It is women who are the first witnesses of the resurrection, the men having faded away in fear. Mary Magdalene’s role as a leader of the women disciples and in the wider circle of apostles in clearly drawn.
Professor Lee situates Paul’s commands for women to be subject to their husbands in Greco-Roman culture, where women, children and slaves were considered mere property of the man of the house. Paul does not advocate for an overthrow of the cultural norms – it would have been unlikely to have succeeded or been a wise witness to the wider society – but he provokes a slow-burning revolution by insisting on the mutual respect of husbands for wives, masters for slaves.
Should women be ordained as priests? Lee addresses this issue somewhat tangentially, because the three-fold pattern of deacons, priests and bishops, had not yet solidified. However, the clear fact that women throughout the New Testament were equal with the male apostles, were leaders in their churches, and were engaged in every form of ministry is New Testament times is the strongest argument for equal access to ordination.

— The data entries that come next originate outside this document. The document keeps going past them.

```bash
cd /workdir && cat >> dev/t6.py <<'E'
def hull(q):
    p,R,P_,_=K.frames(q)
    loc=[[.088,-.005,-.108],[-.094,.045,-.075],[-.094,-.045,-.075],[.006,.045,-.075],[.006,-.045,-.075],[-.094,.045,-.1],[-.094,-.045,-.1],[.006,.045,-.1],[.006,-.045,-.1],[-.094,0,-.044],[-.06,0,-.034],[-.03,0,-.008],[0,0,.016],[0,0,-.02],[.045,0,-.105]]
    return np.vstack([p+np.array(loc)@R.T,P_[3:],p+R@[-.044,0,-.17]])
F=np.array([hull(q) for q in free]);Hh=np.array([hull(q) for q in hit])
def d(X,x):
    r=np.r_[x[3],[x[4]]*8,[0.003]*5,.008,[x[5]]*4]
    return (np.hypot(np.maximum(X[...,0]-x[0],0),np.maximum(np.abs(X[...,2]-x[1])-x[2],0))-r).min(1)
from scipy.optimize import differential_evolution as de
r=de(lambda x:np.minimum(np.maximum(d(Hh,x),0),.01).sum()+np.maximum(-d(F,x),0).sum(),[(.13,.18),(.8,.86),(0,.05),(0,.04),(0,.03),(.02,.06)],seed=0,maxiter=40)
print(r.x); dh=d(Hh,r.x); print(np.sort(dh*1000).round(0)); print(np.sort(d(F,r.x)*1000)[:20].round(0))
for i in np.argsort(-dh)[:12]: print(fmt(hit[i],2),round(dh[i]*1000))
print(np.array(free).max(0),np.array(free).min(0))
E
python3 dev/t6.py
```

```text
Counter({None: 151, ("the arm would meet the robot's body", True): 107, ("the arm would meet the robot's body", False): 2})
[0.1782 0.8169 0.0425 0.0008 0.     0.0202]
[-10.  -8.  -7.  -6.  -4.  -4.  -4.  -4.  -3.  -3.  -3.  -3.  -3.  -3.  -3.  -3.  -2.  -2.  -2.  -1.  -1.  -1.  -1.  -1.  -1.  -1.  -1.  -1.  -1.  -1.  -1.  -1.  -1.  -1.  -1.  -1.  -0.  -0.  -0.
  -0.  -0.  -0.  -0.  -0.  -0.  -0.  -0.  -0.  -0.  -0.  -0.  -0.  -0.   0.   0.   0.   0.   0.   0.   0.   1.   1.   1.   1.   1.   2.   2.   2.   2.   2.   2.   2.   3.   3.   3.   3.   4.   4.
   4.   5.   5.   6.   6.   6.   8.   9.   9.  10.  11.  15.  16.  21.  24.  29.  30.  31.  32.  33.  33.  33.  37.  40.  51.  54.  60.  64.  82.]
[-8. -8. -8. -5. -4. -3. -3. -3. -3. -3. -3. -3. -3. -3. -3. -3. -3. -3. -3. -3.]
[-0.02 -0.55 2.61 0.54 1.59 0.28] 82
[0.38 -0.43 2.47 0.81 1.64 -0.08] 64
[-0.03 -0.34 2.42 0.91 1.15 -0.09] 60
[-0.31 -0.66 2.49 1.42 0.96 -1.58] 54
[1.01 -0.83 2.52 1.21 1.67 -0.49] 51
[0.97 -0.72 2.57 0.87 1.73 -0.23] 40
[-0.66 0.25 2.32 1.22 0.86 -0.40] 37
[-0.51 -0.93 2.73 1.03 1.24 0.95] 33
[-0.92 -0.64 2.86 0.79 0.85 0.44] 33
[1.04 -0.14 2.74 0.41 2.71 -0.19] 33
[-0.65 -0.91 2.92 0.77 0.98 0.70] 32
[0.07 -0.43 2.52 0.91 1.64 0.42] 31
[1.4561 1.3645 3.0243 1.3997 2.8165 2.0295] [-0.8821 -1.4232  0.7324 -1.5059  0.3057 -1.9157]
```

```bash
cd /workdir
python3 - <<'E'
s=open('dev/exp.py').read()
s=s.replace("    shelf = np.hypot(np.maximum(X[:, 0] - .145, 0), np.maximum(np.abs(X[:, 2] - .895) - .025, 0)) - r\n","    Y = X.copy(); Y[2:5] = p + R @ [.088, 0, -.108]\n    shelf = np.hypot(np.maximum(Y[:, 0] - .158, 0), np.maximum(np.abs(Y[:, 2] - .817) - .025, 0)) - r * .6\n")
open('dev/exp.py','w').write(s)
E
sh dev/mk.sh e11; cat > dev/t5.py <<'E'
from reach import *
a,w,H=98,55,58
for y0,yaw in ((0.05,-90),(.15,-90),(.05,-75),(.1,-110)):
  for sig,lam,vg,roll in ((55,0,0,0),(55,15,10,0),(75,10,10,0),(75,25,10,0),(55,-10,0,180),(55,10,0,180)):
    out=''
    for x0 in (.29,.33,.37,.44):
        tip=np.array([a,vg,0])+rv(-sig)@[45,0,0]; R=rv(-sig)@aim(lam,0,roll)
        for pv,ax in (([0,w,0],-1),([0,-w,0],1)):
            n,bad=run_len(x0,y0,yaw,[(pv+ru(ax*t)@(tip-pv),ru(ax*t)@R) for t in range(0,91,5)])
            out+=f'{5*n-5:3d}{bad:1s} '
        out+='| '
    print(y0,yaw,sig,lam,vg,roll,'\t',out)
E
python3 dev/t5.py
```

I found The Ministry of Women in the New Testament engaging and persuasive. Do we need this book in our Province? Doesn’t a female Archbishop mean that the case is closed? This book will confirm and encourage the supporters of women’s ordination. By its clear and close reading of the New Testament, it should challenge and even persuade our fellow-Christians that there are no bars to leadership and ministry in a Church where there is no longer slave nor free, Jew nor Gentile, male nor female, for we are all one in Christ Jesus. (Galatians 3:28) ( )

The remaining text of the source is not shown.